Mijn vader en ik waren echte vleeseters. Balletjes in tomatensaus, gehaktbrood of steak, geef ons een stukje vlees en we waren tevreden. Ik ben opgegroeid met het idee dat een maaltijd begint met een stuk vlees en dat je daarop baseert wat je erbij zal nemen. Als het mijn beurt was om te kiezen, waren dat meestal zelfgemaakte frietjes of puree. Ik zie mezelf nog in de keuken staan terwijl ik aardappelen sneed. Groenten at ik enkel als het echt moest en veel stelde dit dan ook niet voor. Een blaadje sla of wat geraspte worteltjes en dat was dat.
Tot ik in 2012 een eetstoornis kreeg. Mijn ouders waren ondertussen al acht jaar gescheiden en ik woonde (nu nog steeds trouwens) bij mijn moeder en oma. Mijn vader zag ik niet meer zoveel. Mijn eetstoornis is het gevolg van een uit de hand gelopen dieet. Ik wou ‘gezonder’ gaan leven en begon meer groentes te gaan eten. Geen probleem toch? Ook mijn moeder was blij dat ik eindelijk groenten en fruit at en moedigde me aan om zo verder te gaan. Een half jaar later werd ik opgenomen in het ziekenhuis. Ik at enkel nog maar groenten en fruit en dan alleen de soorten die ‘veilig’ waren in mijn ogen.

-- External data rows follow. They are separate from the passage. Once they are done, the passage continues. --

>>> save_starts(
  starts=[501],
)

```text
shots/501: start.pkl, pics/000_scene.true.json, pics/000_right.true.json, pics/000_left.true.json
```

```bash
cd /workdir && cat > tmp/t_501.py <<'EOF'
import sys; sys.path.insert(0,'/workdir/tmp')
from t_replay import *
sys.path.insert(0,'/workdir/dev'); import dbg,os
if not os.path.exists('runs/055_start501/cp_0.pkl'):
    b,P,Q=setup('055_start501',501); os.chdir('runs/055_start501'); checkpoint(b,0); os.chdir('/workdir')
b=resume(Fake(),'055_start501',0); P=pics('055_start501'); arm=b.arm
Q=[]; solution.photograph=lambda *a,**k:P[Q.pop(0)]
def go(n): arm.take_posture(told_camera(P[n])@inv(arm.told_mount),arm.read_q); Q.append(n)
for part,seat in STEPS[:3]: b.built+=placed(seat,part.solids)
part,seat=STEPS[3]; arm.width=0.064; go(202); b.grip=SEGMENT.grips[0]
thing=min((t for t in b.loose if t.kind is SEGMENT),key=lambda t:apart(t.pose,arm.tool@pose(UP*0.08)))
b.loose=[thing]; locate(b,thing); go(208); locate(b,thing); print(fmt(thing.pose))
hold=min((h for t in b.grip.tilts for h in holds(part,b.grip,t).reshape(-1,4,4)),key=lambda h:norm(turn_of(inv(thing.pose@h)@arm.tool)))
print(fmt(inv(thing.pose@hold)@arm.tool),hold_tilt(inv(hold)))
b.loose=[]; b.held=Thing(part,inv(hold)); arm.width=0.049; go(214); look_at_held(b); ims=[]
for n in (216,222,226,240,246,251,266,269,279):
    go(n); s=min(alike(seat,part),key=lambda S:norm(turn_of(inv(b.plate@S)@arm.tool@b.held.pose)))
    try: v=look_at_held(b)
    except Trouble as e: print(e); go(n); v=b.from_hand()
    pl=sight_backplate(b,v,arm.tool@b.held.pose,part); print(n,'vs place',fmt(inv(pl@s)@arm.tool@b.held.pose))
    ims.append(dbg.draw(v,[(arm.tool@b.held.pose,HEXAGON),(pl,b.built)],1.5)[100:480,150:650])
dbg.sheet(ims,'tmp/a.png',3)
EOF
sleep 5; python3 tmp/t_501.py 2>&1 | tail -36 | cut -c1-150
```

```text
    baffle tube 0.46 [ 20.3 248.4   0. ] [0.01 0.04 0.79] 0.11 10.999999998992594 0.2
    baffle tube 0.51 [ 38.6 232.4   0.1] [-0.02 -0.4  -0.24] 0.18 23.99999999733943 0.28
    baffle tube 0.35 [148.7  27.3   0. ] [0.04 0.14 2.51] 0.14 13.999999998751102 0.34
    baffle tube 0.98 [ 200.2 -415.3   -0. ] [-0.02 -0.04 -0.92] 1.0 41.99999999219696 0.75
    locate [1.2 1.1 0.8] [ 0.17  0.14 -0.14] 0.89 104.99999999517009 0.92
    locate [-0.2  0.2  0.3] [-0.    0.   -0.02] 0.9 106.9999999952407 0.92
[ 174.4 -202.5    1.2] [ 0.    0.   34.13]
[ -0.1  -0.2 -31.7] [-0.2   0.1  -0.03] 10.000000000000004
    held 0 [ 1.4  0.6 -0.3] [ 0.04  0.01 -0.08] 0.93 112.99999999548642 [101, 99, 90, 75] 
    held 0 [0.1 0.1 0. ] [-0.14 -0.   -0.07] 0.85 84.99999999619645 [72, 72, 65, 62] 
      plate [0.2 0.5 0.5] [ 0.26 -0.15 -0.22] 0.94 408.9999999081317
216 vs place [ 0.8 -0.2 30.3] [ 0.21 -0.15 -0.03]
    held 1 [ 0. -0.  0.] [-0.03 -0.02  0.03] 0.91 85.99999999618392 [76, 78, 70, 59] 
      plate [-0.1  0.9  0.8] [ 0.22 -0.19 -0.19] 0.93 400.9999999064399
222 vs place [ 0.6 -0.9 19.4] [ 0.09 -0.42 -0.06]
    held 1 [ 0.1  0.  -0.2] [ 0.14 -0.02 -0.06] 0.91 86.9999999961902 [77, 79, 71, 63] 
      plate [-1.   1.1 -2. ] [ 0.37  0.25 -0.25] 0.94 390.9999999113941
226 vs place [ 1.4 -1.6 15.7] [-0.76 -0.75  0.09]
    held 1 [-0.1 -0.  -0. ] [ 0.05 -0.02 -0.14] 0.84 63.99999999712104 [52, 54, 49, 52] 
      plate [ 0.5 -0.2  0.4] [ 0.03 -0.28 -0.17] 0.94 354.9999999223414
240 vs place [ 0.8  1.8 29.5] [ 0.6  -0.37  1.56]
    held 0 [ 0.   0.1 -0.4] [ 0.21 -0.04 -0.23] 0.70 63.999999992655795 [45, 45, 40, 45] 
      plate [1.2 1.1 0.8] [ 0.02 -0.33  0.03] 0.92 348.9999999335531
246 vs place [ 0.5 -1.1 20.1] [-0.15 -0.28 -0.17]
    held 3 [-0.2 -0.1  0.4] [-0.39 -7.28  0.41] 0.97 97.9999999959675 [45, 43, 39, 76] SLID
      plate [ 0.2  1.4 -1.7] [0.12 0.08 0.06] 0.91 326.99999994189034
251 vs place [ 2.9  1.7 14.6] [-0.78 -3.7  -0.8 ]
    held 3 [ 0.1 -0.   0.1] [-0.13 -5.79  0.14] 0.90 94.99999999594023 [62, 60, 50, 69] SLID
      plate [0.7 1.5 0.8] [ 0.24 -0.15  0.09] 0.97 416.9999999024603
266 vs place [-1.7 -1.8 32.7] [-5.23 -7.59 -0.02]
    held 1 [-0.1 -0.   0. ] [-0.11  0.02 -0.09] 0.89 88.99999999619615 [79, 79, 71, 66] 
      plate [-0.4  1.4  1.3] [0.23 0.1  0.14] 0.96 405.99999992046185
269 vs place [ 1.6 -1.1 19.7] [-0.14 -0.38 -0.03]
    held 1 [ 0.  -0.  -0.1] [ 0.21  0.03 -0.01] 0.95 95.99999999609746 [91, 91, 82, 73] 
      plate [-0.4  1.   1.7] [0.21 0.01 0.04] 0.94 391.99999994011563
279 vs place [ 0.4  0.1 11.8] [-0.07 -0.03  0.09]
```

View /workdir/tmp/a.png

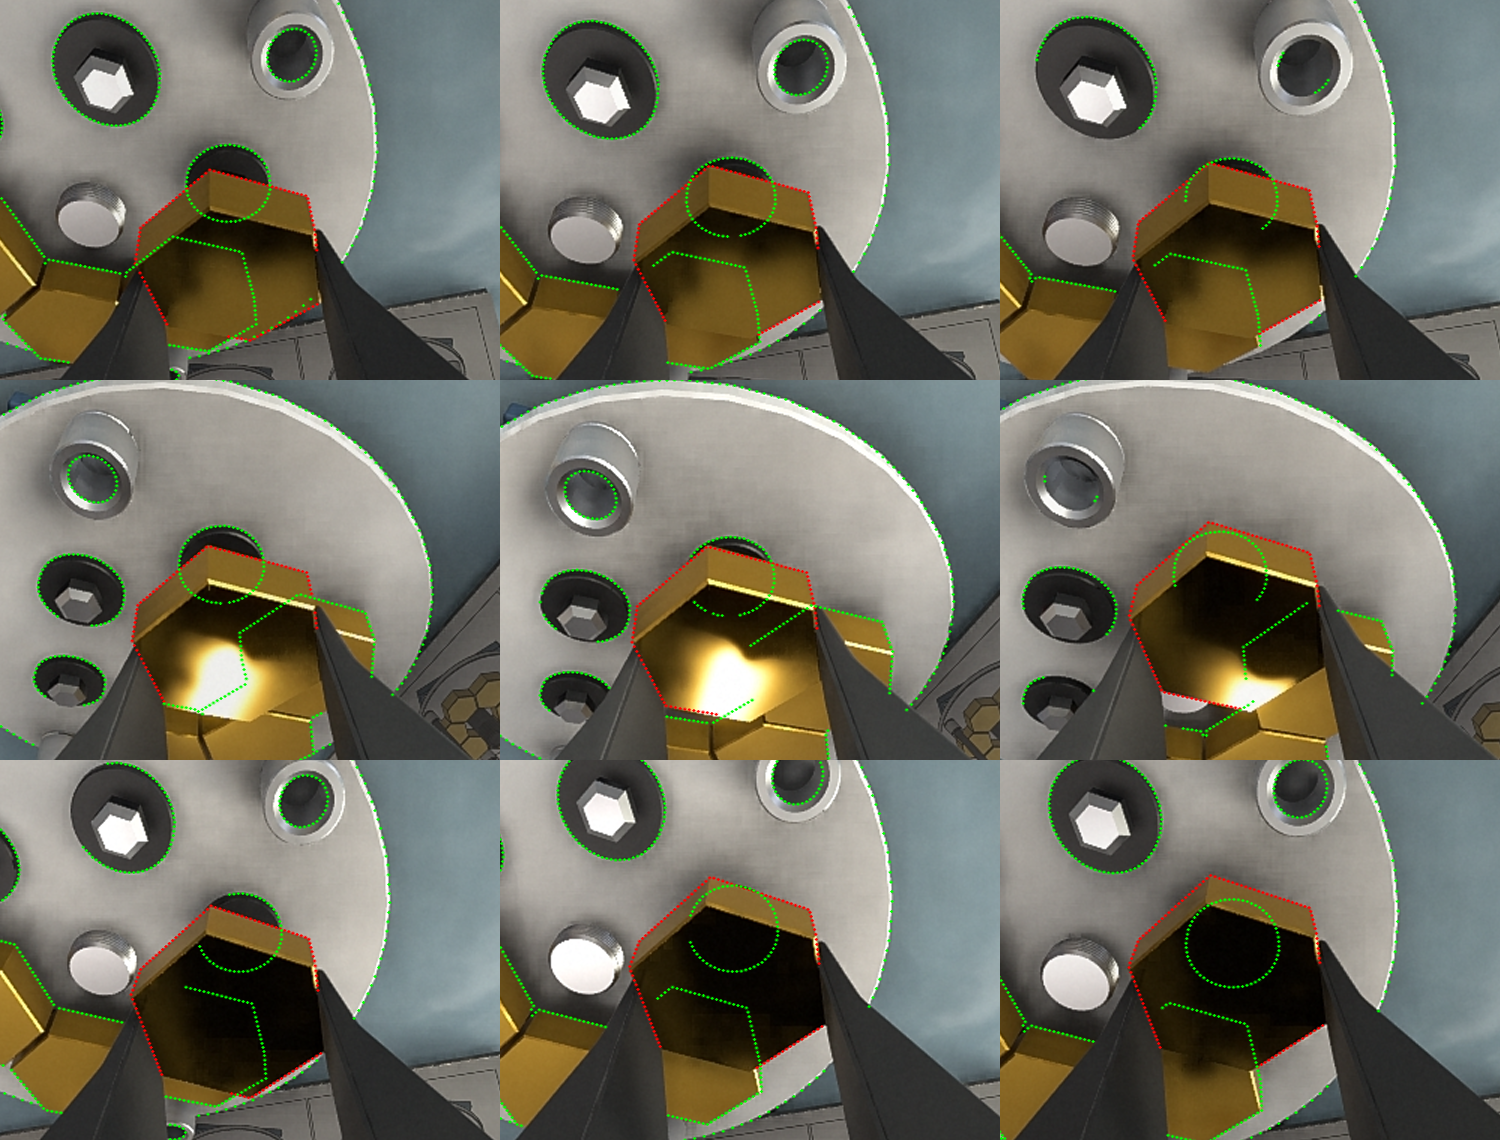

In het ziekenhuis moest ik kiezen: vlees of vegetarisch? De keuze was snel gemaakt, vlees natuurlijk. Vegetarisch eten had ik nog nooit gedaan of bij stilgestaan. In mijn groep waren er een aantal meisjes die vegetariër waren en kregen dan ook geen vlees voorgeschoteld maar een vleesvervanger. In mijn ogen leek dit zo oneerlijk. Van alle soorten voeding had ik het het moeilijkst met vlees. Toen ik dus met een varkenslapje opgeschoten zat, leek die groentenburger van het meisje tegenover me zoveel veiliger. Ik wist ergens wel dat we op het einde van de dag allemaal hetzelfde aantal calorieën binnenkregen, maar voor mij was het duidelijk: ik zou zoveel meer bijkomen dan de vegetariërs in de groep. Uiteindelijk merkte ik dat dit niet zo was, zij kregen bijvoorbeeld een extra portie saus, maar op dat moment had ik daar geen aandacht voor.
Na mijn ontslag uit het ziekenhuis besloot ik dat ik ook vegetariër zou gaan worden. Ik had echt een afkeer gekregen van vlees en vertikte het om er nog meer van te gaan eten. Mijn moeder twijfelde of dat wel een goed idee was en vroeg raad aan het ziekenhuis. Ik mocht vegetariër worden op voorwaarde dat ik zou blijven aankomen in gewicht. Ik ging akkoord en begon te experimenteren met vleesvervangers en peulvruchten. Voor mijn vader was dit een hele aanpassing. Zijn kleine meisje met wie hij altijd zoveel van vlees had gehouden weigerde nu om nog langer vlees te eten. Toen ik voor het eerst weer samen met hem at, trok hij een vreemd gezicht toen hij mijn eten zag. Hij wou het niet eens proeven.
Ondertussen ben ik op gezond gewicht en nog steeds vegetariër. Als ik eerlijk ben, was de keuze om vegetariër te worden wel een deel van mijn eetstoornis. Maar aan de andere kant ben ik zo blij dat ik de stap gezet heb. Ik durfde op een of andere manier meer te eten. Ook ben ik ondertussen dol op kaas, terwijl vroeger geen haar op mijn hoofd eraan dacht kaas te gaan eten.
De ietwat eetgestoorde keuze om vegetariër te worden is voor mij dus heel erg positief uitgedraaid. Er bestaan zoveel lekkere dingen waarvan ik niet eens wist dat ze bestonden. Mijn vader wil nog steeds niet proeven als ik bij hem voor mezelf kook, maar hij kan er ondertussen veel beter mee omgaan.